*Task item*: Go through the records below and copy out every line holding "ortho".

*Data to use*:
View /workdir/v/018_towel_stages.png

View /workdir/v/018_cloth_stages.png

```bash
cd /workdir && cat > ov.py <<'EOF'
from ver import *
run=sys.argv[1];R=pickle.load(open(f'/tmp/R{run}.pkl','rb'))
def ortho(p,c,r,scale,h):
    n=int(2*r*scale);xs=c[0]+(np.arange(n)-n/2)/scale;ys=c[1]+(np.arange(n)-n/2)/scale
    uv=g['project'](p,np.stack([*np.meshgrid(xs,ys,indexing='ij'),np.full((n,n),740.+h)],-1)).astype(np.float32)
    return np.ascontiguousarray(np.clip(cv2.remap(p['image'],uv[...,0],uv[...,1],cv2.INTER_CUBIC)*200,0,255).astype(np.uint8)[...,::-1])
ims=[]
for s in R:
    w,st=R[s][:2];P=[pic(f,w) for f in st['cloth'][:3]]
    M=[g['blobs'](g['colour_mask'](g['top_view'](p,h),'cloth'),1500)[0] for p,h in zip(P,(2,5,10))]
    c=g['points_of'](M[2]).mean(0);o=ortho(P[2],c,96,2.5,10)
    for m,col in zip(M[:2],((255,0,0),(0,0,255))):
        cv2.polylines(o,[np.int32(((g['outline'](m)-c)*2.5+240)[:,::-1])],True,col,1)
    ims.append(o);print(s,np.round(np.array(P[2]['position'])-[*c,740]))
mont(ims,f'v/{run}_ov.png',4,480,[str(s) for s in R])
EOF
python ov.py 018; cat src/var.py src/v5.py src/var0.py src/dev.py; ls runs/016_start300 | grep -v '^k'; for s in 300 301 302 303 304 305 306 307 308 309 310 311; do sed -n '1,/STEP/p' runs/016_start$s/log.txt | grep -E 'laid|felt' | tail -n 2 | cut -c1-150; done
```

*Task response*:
def ortho(p,c,r,scale,h):
    c=g['points_of'](M[2]).mean(0);o=ortho(P[2],c,96,2.5,10)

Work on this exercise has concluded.